Schwierig. Um den Kern zu erfassen, müsste man das Ganze erfassen, und dann das Ganze wieder trennen, also in all die fremden Anteile, die wir übernommen haben, identifizieren.
Geling auch bisweilen teilweise.
Dennoch bleibt die Frage: Wer ist es denn, der trennt?
Ist es nicht wieder ein Teil des Ganzen? Und welcher Teil davon? Das Selbst oder was wir für uns selbst halten?

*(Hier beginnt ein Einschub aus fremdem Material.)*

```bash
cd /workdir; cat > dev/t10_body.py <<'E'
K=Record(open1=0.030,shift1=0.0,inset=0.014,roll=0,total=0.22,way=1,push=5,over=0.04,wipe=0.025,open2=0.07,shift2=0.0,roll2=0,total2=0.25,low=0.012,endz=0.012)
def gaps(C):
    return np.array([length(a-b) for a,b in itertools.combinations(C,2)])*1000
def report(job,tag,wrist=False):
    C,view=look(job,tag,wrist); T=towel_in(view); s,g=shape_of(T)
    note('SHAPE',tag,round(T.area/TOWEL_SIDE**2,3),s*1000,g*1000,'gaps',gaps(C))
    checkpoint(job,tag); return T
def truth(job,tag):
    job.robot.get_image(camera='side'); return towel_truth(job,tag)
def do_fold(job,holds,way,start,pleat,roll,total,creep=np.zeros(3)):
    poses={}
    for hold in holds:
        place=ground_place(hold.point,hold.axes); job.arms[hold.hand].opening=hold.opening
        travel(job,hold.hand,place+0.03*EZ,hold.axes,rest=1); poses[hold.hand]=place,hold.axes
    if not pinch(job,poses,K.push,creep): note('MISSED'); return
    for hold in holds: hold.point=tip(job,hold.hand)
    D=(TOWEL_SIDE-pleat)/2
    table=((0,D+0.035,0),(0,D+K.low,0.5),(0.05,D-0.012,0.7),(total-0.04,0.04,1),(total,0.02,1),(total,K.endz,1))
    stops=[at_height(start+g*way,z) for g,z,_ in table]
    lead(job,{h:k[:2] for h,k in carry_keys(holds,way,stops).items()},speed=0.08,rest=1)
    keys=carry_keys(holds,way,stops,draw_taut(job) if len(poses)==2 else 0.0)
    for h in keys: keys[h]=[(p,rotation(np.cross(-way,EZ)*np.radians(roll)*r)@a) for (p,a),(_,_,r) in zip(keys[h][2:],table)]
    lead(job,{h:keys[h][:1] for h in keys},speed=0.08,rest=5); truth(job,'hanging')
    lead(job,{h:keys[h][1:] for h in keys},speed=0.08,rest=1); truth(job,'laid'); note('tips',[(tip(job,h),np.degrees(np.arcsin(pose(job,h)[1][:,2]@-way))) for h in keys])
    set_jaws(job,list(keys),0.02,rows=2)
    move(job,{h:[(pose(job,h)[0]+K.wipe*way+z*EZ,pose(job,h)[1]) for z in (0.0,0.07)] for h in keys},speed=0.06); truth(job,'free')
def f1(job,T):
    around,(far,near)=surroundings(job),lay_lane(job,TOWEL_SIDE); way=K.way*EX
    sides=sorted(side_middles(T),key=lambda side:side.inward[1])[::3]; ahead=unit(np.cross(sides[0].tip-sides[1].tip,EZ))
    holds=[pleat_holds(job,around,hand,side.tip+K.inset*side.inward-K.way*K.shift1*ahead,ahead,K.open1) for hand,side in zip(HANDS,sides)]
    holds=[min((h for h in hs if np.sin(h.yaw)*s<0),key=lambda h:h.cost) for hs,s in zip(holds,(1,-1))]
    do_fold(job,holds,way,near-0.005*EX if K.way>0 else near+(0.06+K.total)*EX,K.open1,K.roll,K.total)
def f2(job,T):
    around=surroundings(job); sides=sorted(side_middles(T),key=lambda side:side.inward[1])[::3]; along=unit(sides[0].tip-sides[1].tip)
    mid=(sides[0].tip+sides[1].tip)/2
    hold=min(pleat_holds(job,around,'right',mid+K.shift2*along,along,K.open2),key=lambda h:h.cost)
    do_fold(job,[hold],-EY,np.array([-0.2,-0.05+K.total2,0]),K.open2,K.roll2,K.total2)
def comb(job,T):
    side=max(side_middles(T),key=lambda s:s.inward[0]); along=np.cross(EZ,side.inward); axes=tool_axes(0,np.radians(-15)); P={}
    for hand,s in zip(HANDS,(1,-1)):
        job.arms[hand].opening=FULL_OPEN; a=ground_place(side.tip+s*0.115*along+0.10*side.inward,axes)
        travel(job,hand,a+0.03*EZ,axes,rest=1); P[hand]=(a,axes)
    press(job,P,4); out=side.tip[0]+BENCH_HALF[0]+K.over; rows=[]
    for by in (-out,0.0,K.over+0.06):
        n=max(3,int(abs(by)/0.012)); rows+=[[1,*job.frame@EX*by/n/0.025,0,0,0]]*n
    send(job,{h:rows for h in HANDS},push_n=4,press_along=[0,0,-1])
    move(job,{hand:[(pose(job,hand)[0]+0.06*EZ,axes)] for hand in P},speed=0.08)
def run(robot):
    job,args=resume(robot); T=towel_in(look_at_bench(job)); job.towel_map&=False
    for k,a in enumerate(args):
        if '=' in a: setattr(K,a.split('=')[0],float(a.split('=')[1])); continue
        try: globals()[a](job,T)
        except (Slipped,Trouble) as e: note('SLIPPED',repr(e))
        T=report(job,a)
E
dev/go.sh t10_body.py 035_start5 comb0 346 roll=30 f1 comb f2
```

Ist das Selbst also nichts weiter als eine „Ich-Illusion“, die das Ich kreiert, je nachdem wie es darauf blickt, es deutet, es konstruiert?
Möglich. Wir wissen es nicht.
 
Und wie dann sich selbst aushalten? Wenn ich verdammt noch mal nicht weiß, wer dieses Selbst ist?
Vielleicht so:
„Ich kann nicht sagen, wer ich bin, aber mehr und mehr erkenne ich, wer ich nicht bin.“
Diese Worte sind aus dem ZEN.
Wir können nicht sehen, wer wir sind, aber wir können erkennen, wer wir nicht sind. Das ist der Anfang des Weges, getragen von Sehnsucht.
Die Sehnsucht ist der Weg zu uns selbst.
Und diesem Weg folgen wir.
Dann brauchen wir keine Gurus, keine Meister, keine Konstruktionen - wir brauchen nur uns selbst. In dem Maße wie wir uns uns selbst zuwenden, kommen wir zum Zentrum, ins eigene Herz und dort leuchtet die Antwort auf.